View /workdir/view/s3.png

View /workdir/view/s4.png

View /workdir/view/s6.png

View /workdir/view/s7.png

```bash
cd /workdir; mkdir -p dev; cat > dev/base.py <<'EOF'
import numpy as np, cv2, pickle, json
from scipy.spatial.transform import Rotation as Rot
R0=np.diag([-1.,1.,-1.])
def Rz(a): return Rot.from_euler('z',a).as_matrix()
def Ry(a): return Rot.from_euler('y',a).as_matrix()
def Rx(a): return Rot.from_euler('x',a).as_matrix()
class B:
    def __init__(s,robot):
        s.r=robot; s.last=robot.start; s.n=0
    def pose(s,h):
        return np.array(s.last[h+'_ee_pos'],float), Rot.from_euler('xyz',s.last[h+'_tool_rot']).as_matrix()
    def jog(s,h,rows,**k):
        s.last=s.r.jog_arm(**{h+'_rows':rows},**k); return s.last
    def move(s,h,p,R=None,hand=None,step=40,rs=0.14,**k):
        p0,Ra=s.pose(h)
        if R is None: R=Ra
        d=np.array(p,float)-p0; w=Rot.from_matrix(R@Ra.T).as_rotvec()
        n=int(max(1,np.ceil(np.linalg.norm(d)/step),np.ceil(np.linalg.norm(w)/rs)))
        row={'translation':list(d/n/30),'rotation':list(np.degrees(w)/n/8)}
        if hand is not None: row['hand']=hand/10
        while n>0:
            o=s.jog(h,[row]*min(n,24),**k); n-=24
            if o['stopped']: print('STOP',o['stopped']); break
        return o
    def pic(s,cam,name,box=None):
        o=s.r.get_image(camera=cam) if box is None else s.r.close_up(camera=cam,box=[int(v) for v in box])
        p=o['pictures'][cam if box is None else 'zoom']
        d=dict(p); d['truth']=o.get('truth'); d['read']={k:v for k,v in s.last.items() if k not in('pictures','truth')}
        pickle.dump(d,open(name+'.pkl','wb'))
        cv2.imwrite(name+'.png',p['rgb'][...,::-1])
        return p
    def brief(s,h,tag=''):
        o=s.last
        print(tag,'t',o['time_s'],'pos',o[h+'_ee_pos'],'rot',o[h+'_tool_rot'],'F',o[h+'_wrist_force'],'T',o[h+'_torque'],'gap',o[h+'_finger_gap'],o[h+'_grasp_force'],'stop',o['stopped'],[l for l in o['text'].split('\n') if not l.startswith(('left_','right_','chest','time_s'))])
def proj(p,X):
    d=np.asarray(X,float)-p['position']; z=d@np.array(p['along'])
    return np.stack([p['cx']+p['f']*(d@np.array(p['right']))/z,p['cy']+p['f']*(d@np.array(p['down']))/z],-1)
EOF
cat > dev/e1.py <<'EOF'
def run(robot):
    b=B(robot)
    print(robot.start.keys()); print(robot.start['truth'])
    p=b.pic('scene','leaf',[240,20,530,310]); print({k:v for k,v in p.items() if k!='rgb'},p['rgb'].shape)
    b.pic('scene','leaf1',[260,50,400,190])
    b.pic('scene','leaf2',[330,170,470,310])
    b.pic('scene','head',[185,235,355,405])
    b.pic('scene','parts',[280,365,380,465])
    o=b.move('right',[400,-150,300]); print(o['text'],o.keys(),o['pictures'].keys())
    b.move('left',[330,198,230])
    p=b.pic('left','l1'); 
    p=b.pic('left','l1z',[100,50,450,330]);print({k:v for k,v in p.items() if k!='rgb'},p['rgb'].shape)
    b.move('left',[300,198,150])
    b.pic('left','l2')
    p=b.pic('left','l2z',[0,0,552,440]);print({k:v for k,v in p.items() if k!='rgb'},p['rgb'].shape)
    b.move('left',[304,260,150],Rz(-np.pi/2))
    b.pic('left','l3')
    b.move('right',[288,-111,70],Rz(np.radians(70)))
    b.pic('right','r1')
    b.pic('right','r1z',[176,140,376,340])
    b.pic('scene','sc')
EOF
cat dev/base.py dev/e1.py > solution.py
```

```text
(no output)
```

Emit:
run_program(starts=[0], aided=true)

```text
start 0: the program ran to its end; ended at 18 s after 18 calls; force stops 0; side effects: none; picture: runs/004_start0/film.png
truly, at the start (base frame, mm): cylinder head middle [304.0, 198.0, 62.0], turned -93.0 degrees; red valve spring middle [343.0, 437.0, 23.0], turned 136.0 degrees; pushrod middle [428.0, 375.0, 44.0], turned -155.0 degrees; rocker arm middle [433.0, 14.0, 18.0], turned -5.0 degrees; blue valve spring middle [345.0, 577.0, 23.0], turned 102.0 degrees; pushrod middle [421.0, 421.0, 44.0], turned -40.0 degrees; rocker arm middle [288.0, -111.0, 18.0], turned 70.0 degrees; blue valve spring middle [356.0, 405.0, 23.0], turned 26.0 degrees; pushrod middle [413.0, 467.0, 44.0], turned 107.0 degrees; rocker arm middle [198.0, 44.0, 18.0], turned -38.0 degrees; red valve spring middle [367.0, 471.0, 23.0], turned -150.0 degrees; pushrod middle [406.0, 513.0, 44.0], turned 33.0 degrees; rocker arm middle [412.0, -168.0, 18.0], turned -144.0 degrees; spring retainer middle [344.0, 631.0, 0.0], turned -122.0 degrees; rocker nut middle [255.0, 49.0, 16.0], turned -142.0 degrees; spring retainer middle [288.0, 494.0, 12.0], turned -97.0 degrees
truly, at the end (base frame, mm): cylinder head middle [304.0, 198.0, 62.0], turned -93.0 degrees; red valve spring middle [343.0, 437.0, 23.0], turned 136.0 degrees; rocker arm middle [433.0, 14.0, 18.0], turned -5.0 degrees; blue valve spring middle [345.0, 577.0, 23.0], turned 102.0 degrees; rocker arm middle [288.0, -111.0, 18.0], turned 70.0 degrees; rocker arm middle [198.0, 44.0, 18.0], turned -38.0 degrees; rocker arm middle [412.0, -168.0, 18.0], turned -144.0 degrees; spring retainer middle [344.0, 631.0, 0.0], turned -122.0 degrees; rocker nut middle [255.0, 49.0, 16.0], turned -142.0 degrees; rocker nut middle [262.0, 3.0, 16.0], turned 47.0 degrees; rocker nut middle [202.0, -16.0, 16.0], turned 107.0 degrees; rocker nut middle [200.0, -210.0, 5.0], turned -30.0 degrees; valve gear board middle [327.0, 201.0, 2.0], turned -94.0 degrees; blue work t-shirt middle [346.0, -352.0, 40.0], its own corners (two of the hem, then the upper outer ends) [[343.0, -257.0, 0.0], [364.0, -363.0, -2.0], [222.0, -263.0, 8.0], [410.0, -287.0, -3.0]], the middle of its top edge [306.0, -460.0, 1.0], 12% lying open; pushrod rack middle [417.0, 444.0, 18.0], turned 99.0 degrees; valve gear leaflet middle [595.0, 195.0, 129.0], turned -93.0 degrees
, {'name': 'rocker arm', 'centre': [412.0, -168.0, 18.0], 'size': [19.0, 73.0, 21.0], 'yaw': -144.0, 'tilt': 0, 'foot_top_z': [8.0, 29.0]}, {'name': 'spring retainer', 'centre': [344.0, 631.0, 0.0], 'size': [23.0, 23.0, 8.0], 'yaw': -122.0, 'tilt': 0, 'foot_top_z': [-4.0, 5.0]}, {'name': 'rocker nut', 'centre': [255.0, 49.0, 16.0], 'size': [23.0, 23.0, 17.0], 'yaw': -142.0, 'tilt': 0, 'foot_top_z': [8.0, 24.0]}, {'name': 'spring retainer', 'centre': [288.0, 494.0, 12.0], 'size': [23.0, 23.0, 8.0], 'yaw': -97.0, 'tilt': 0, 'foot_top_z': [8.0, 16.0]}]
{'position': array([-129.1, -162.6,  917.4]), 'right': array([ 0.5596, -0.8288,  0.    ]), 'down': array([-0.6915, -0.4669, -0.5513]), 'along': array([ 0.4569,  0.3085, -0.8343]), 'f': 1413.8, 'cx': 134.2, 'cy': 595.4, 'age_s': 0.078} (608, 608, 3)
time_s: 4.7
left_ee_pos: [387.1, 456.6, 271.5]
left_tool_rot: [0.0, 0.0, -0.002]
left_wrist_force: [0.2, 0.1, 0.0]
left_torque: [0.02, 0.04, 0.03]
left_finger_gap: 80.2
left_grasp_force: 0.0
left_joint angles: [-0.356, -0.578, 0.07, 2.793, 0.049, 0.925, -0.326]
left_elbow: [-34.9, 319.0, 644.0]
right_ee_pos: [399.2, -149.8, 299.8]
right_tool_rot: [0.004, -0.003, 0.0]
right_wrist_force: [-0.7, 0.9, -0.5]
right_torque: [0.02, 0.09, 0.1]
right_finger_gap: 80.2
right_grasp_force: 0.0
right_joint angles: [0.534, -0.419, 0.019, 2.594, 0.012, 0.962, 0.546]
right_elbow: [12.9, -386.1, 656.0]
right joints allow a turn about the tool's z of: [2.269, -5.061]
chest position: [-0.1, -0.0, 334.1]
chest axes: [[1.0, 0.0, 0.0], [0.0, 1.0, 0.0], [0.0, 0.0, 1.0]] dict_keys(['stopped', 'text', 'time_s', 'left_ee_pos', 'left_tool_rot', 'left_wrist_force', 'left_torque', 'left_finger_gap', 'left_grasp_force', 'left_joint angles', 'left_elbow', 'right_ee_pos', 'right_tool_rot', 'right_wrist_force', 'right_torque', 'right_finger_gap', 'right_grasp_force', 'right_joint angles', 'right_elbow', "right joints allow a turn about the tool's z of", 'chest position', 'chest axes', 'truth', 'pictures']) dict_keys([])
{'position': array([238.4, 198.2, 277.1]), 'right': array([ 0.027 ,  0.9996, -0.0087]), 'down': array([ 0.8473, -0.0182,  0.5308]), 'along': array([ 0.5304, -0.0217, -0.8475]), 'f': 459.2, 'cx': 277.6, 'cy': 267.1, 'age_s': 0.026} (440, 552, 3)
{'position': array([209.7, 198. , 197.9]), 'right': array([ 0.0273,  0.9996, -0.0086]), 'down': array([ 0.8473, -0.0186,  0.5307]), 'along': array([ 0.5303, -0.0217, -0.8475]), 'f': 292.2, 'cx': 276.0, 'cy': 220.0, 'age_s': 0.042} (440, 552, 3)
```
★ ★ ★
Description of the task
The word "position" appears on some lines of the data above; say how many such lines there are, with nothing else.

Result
6